With the infection I suspect it is almost imposseble to distinguish the cellulair protein and the misfolded infectious pathogenic protein(complex).
I tend to agree with this observation, but most likely for poor reasons. I have been eager to hear more about Mark Davis research (and I remain so), but in large part due to his background in Lyme. My understanding was that he approached the Lyme conundrum from this autoimmune perch, and I find that interesting if only because of assumptions it possibly embraces. He well may be right, so I remain eager to get some details. But this molecular mimicry thing...for those that know Lyme history, it smacks of people like Alan Steere, and it overlaps into the Lyme vaccine debacle. I find it unconvincing - similar to the cobbled and at times almost incoherent argument that Lyme does not persist in a sizable portion of its victims, post-abx. Proponents of an autoimmune theory might have good reasons to embrace this approach, and I would like to parse down on their arguments, but I would imagine, almost by definition, they will have to first discard continued infection by a legion of pathogens set forth by the likes of Lerner and Chia and Steere and Petersen. Only, I'm not sure proponents really ever adequately do this. I would think Mark Davis is well-acquainted with the pitfalls of some of the unshored hypotheses such as house Lyme theories, so I am anxious to hear more details from his team relative to ME/CFS (as opposed to, er, chronic fatigue).

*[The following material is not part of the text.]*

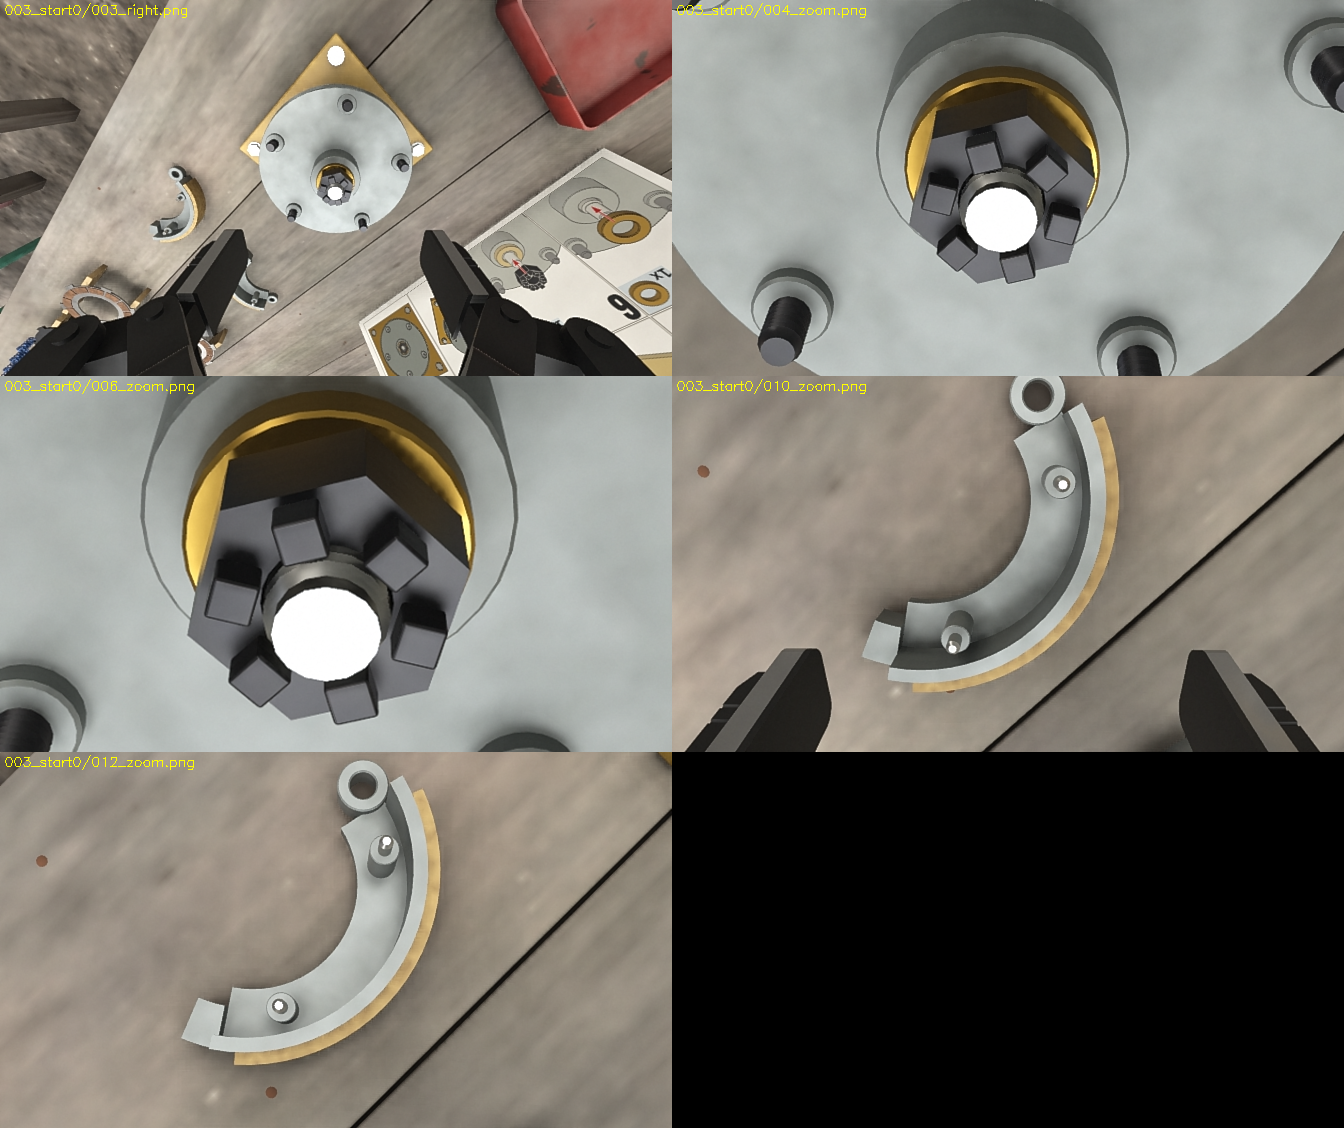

OMF has now published a transcript, available here: https://www.omf.ngo/2018/06/06/mark-davis-research-update/transcript-dr-mark-davis-update-june-2018/
I didn't know that. But presumably it's still a sign of immune action? Earlier during the Stanford symposium, Mark Davis showed clonal expansion in CD4 cells for colon carcinoma taken from diseased tissue vs no expansion in adjacent healthy tissue. But I think the MS results were from blood, same as mecfs. So presumably that means it is more likely to be expansion in response to a specific trigger. I'd also thought that hard evidence for molecular mimicry was thin on the ground. Not so much, if I remember right. The main thing is that they are expanding and pursuing this work, and it sounds like the antigen-discovery work will take a while.
Just wondering if anyone has any recent news about the t-cell clonal expansion finding from Mark Davis, or any news from Chris Ponting about its replication. @Jonathan Edwards expressed some scepticism about the finding on another thread today, on the basis I think, that there had not been proper controls (although Mark Davis does mention that the finding is from blood samples of people with 'chronic fatigue' vs those from healthy controls @ 1:30 on the video in the first post of this thread) and also that he didn't think anything had been published yet. The t-cell clonal expansion finding was something that I felt a bit hopeful about. It will be shame if it doesn't pan out; but good to hear any news either way.